The aftermath of Hurricane Ike on the Bolivar Peninsula in Texas, 2008 (Jocelyn Augustino/FEMA)
The world’s 301 largest cities have a total of $4.6 trillion at risk from man-made and natural disasters over the next 10 years, according to a new report by the London insurance market, Lloyd’s.
Cities in the Asia-Pacific region carry the greatest liabilities, with seven of the 10 most at-risk cities located in Japan, Taiwan, Korea, China and the Philippines.
But New York and Los Angeles are also in the top 10, while Paris, Moscow and London take their places in the top 20 riskiest places to live.
And despite the increasing risks posed by global warming, the most expensive threat of all was found to be financial – the stock market crash.
The Lloyd’s City Risk Index 2015-25 analysed the threat to cities’ economic output from 18 sources of disaster.
The city with most to lose is Taipei, according to the report. A full half of its GDP is at risk from disaster – $81bn from typhoons, $30bn from earthquakes and $11bn from floods.
The next most vulnerable was Tokyo, which is menaced by typhoons ($29bn), market crashes ($23bn), oil price shocks ($21bn), earthquakes ($19bn) and floods ($18bn).
About $1.69 trillion of the GDP at risk is in the southeast Asia, where cities in Cambodia, Indonesia, Malaysia, Myanmar, Philippines, Singapore, Thailand and Vietnam are seen as exposed to risks, partly as a result of their exposure to violent tropical weather, seismic activity and market volatility.

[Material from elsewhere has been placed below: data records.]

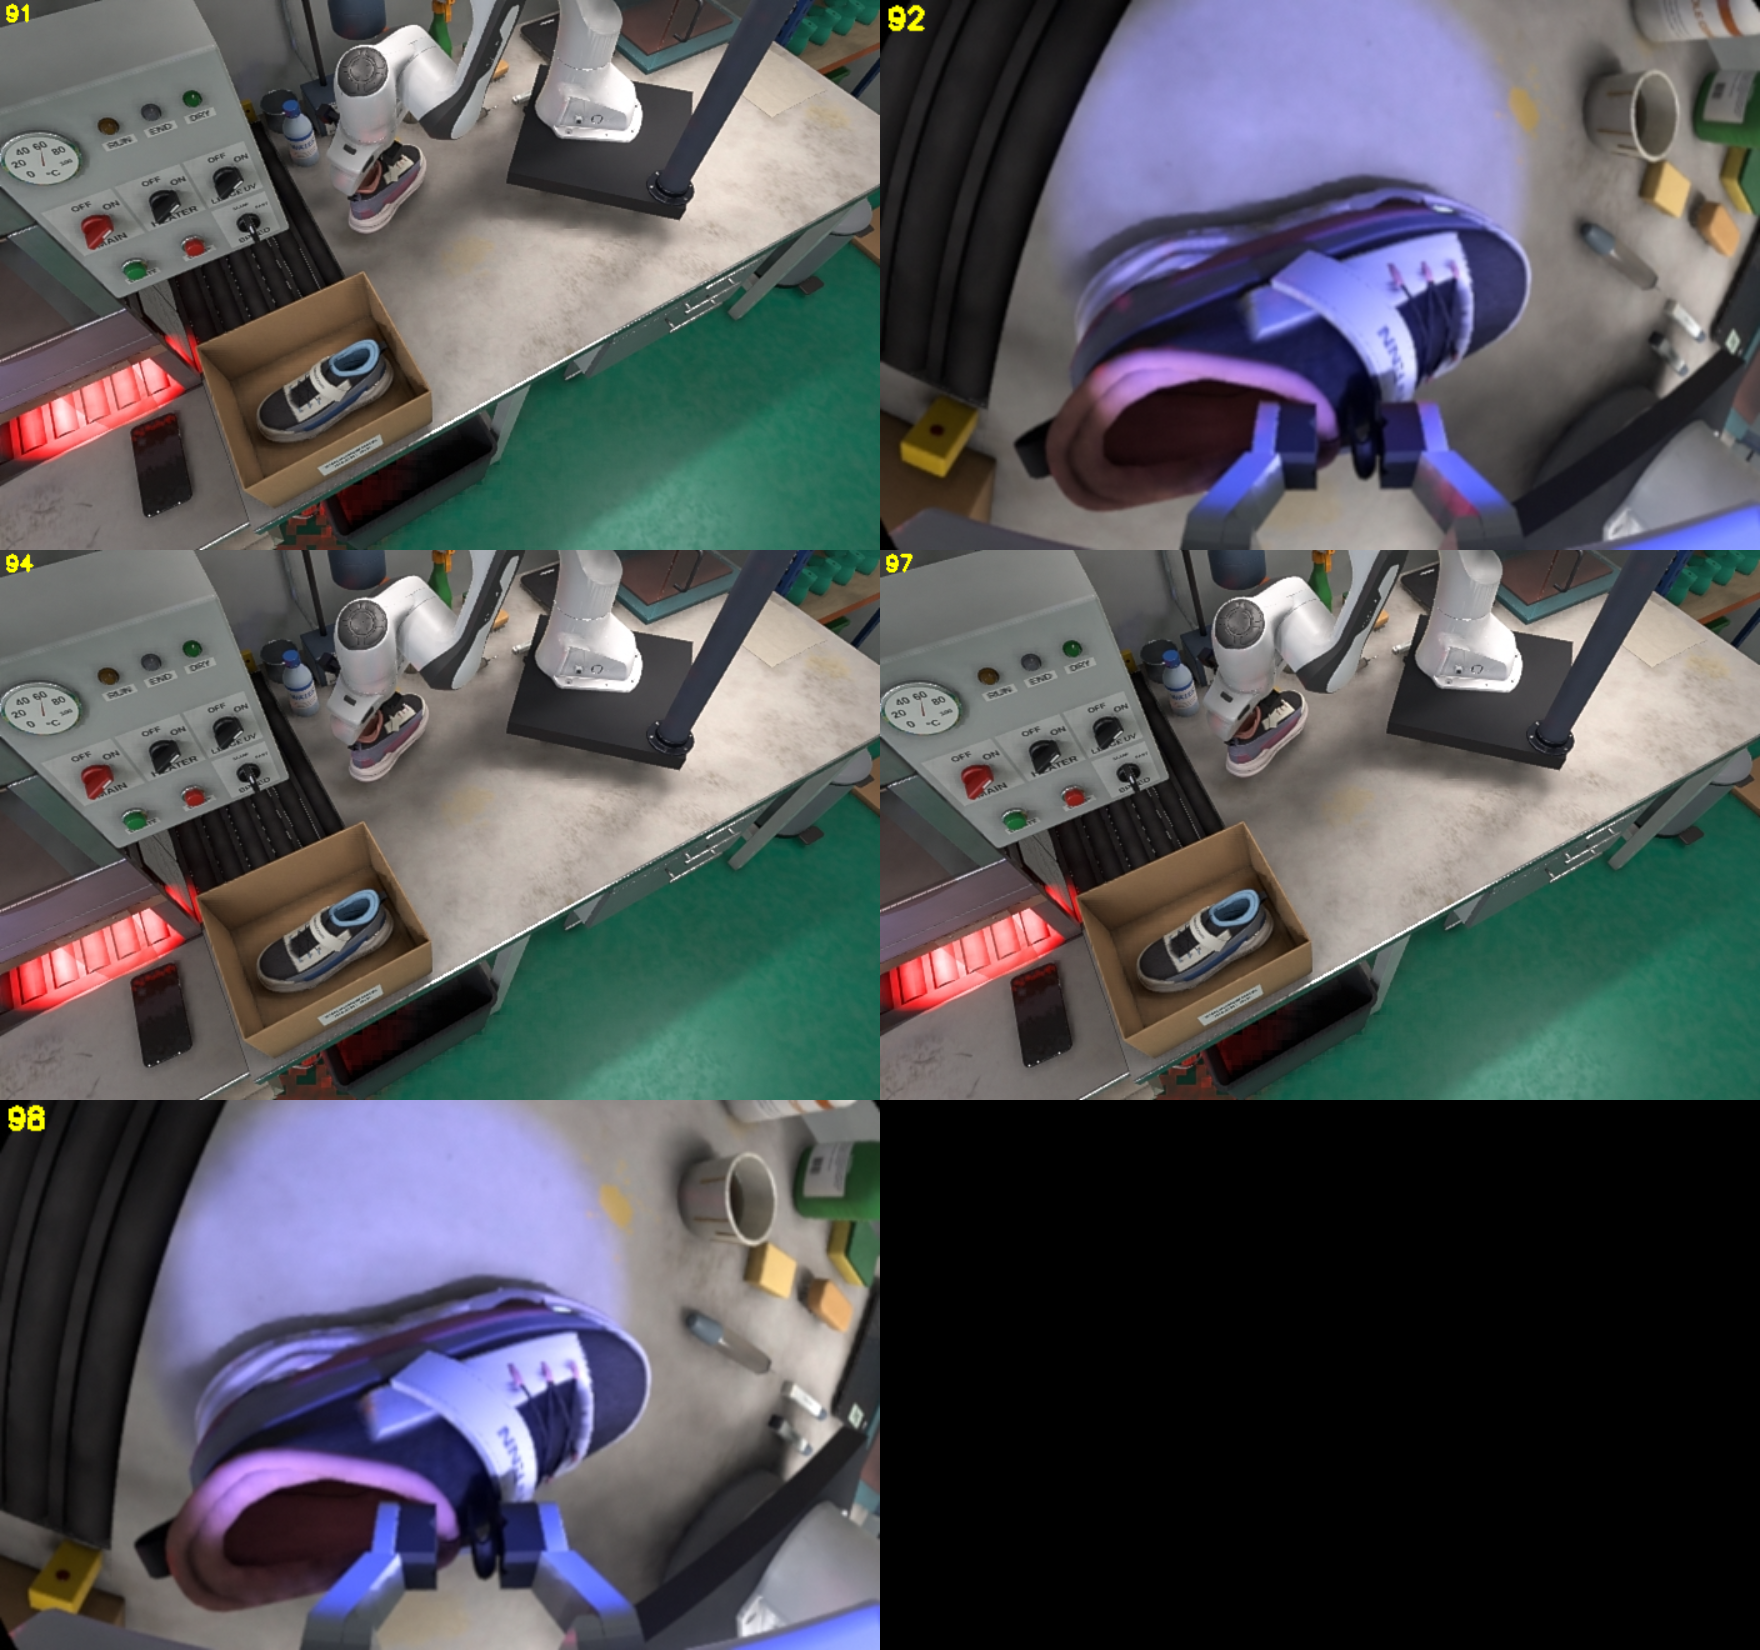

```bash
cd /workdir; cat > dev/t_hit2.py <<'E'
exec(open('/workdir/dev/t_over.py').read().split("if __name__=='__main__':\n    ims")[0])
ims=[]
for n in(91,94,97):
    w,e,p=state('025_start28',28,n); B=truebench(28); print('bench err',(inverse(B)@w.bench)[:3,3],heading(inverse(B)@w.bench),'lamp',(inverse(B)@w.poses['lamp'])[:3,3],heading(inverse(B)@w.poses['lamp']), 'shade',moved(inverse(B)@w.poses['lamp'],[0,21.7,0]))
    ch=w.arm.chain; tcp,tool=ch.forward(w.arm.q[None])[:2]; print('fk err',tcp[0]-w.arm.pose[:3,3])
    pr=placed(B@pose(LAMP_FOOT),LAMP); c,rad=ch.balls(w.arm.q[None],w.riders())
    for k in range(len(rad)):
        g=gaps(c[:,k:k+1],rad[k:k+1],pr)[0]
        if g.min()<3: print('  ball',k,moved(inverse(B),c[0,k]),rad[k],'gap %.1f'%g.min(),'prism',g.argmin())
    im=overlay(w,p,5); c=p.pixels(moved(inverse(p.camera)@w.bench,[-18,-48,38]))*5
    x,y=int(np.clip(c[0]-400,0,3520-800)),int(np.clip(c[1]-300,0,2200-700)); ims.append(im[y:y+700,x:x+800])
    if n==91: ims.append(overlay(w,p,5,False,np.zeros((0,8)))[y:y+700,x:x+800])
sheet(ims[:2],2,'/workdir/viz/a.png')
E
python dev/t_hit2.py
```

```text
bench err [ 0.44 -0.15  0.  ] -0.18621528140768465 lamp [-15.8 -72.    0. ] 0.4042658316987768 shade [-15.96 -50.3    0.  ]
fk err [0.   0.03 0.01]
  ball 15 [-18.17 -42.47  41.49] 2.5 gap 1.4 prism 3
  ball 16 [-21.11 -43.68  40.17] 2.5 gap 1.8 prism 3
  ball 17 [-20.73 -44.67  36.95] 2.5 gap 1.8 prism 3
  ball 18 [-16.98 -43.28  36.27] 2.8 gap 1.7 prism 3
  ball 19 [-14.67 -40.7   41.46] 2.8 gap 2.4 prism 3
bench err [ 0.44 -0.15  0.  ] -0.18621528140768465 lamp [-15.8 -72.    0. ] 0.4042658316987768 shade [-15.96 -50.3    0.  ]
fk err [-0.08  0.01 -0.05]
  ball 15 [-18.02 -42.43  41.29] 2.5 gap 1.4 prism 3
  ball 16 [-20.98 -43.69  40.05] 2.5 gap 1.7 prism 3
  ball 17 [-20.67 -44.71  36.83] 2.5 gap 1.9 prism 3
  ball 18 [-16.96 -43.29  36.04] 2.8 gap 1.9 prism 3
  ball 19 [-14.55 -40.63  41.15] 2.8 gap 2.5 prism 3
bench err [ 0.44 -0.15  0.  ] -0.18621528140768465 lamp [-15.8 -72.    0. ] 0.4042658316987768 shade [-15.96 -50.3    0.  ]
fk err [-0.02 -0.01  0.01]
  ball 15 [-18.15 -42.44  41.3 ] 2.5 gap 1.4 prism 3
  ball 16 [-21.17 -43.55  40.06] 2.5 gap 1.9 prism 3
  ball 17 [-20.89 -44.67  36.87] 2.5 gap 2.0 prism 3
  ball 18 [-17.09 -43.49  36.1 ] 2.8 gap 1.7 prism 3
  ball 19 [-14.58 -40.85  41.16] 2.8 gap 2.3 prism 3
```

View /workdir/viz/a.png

The greatest threats to the 15 cities most at risk is from typhoons ($68bn), followed by market crash ($61bn), pandemic ($3bn), earthquake ($30bn), and flood ($22bn).
Although relatively developed Asian cities have most to lose, the bulk of the liability is being born by emerging economies – more than 70% of the total.
The report notes that this is partly a result of their high levels of growth in recent years, coupled with a lack of resilience.
“Cities are often highly exposed to single natural catastrophes,” the report notes. “Earthquake alone represents more than 50% of both Lima’s and Tehran’s total risk, for example.”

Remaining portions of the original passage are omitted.